Making Hay While the Sun Shines

Lone star tick, yesterday. I’m eatin’ all the red meat I can while I can. *heh* (Small, small, small chance of developing alpha-gal meat allergy, but I’m gonna test my system to “destruction” just in case. 🙂 ).

Really? Do Tell. . .

I saw a social media post recently cursing at God because one of the writer’s musical icons has COPD. It’s God’s fault, apparently, that this musician’s lifestyle, which includes some pf the leading risk factors for COPD apparently contributed to his health problems, but apparently God made him engage in risky health practices. *shrugs* ‘S’all right. God has big shoulders. Curse Him if you will (for all the good it will do anyone, which is zero). *sigh*

The main causes/risk factors of COPD are:
Smoking
Air pollution
Occupational exposure- Intense and prolonged exposure to workplace dusts, chemicals and fumes
Genetics
Infectious diseases such as AIDS and tuberculosis increase risk of COPD

Heck, even the musician himself “blames” an occupational hazard, viz.,

[Ian] Anderson noted that he has not had an exacerbation for a while, an improvement he puts down to living in the pollution-free English countryside – and blamed on stage smoke machines for his ill health.

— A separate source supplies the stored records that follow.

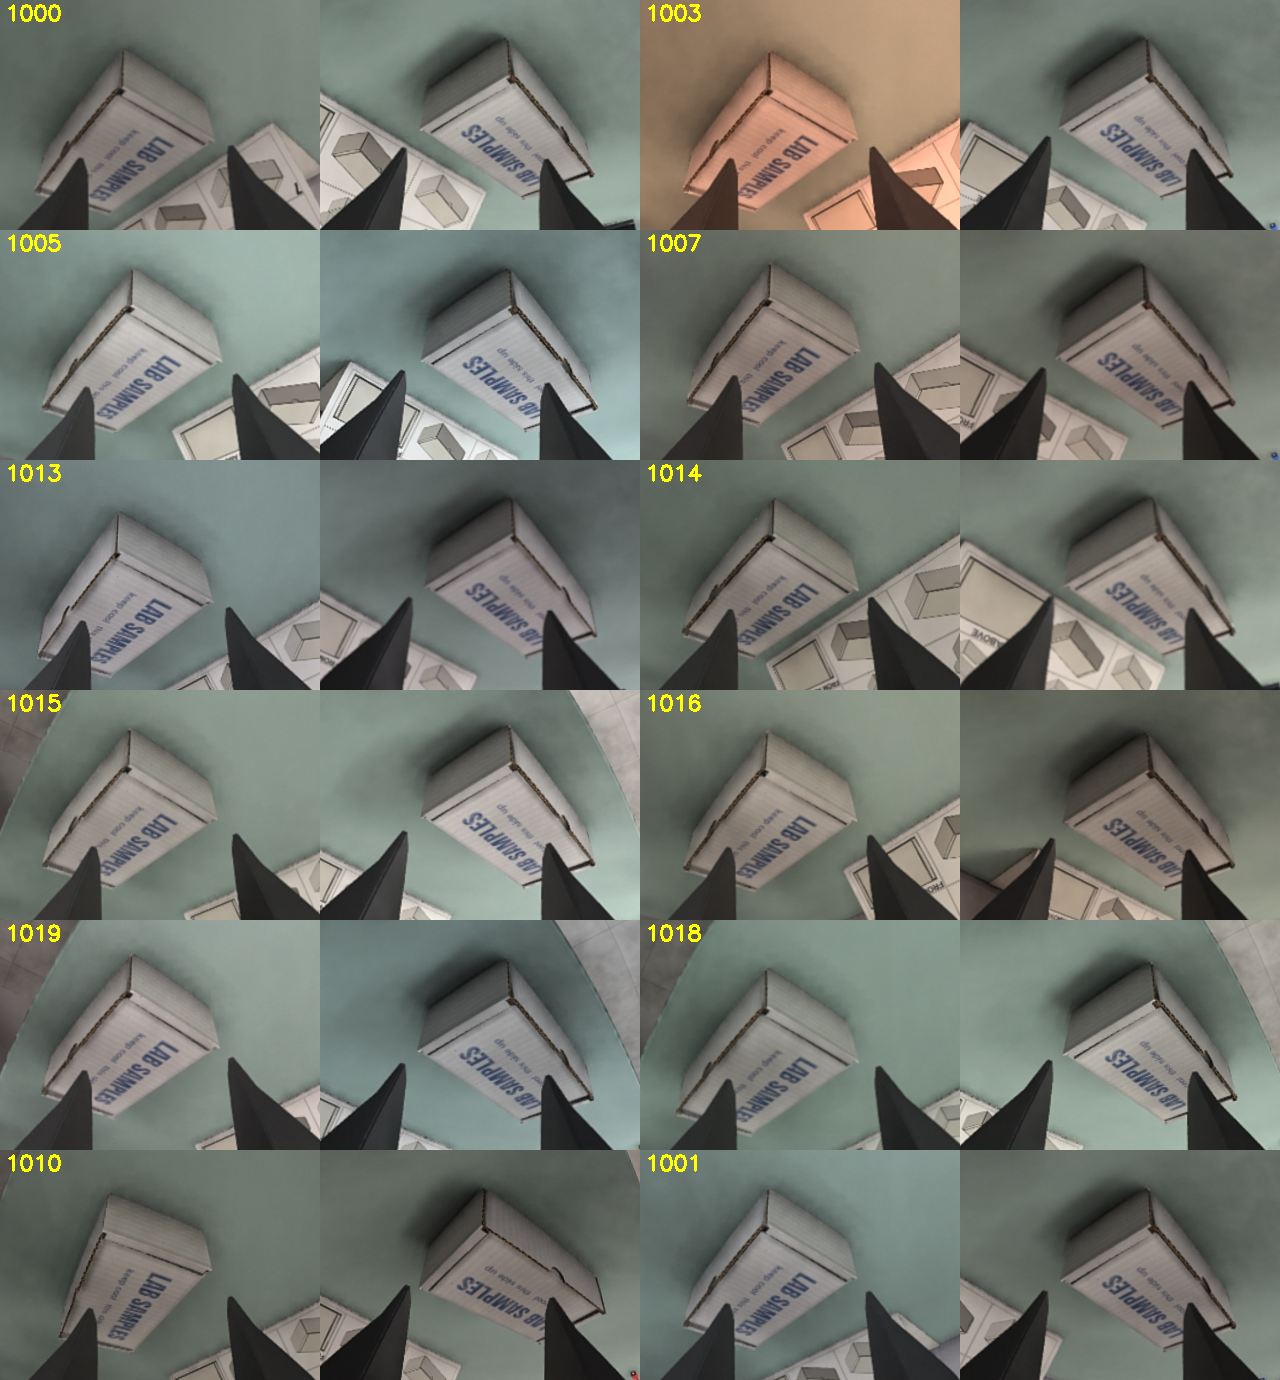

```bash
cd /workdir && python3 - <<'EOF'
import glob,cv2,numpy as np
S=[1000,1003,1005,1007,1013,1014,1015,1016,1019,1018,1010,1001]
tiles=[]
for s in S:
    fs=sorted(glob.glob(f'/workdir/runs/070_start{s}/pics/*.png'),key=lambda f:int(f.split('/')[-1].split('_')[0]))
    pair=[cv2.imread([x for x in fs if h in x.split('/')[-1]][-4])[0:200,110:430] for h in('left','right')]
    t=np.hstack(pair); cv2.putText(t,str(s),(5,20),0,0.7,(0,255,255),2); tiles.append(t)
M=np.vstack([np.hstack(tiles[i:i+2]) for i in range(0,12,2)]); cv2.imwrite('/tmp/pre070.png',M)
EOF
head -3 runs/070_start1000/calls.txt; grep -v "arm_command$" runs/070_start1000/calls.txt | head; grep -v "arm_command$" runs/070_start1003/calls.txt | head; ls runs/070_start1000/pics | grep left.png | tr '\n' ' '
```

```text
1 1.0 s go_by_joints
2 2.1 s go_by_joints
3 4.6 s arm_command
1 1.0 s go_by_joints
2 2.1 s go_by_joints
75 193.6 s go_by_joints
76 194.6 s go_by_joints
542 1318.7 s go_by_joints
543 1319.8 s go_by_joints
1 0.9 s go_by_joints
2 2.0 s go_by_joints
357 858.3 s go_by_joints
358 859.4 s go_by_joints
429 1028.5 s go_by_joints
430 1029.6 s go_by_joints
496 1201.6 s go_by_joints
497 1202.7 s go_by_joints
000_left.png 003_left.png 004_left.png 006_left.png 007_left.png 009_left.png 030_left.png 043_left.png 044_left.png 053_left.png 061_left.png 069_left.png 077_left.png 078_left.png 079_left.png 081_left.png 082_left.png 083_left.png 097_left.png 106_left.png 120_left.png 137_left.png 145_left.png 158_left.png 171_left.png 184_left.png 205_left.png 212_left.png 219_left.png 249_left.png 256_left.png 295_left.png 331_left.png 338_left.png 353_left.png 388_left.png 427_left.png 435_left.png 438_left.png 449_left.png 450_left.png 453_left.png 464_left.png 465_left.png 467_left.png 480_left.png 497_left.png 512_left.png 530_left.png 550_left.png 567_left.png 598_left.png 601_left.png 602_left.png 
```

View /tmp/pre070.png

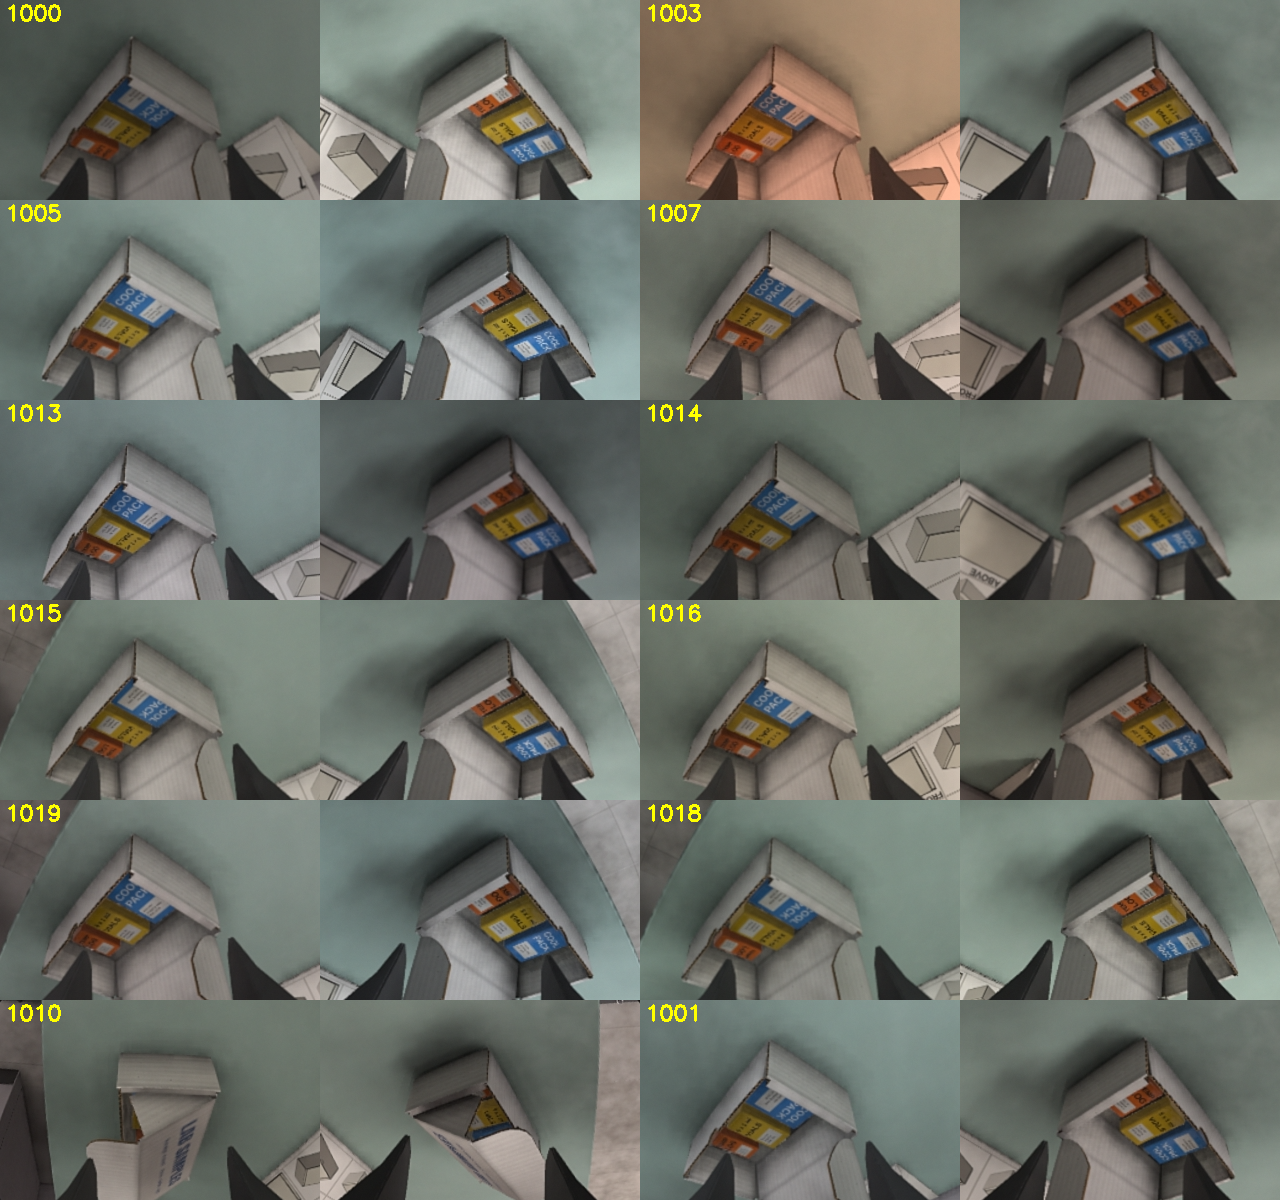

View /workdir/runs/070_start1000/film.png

“Today they’re (smoke machines) referred to as ‘hazers,’ as if they’re somehow innocent and not damaging to your lungs,” he fumed. “I really do believe that’s a very significant part of the problem that I have.”

Another View of Faith

I have posted before that our part of faith =~= trusting obedience. Today, a streaming video study of Psalm 32 cut out shortly after verse 9 had been read, and it seemed propitious, as it spurred me to recall moments with horses that allow me to expand on that verse:

Psalm 32:9 “Be ye not as the horse, or as the mule, which have no understanding: whose mouth must be held in with bit and bridle, lest they come near unto thee.”

Several things popped out at me when I read this this AM. . .

Yes, ordinarily horses need to be controlled via external means such as a bit and bridle, for guidance’s sake for both them and any person around them, but. . .

There is much more to control of an equine than a bit in their mouths and a hand on the reins controlling them through that bit. There can be relationship, as well, and teaching/training, and. . . trust.

The relationship between the horses and their trainer in the video above are a good metaphor, IMO, for the relationship God desires with his people: a relationship of trust and obedience. Know this full well: those horses would not be so very compliant had their trainer not well and truly earned their trust through consistent and judicious care.

While I have never experienced that level of trusting obedience from a horse, I have had glimpses of it, brief moments where the trust a horse placed in me were humbling, engendering an even greater desire to be trustworthy. If we could but grasp a bit of that for our relationship with God, we would find Him completely, over and abundantly, worthy of our trust.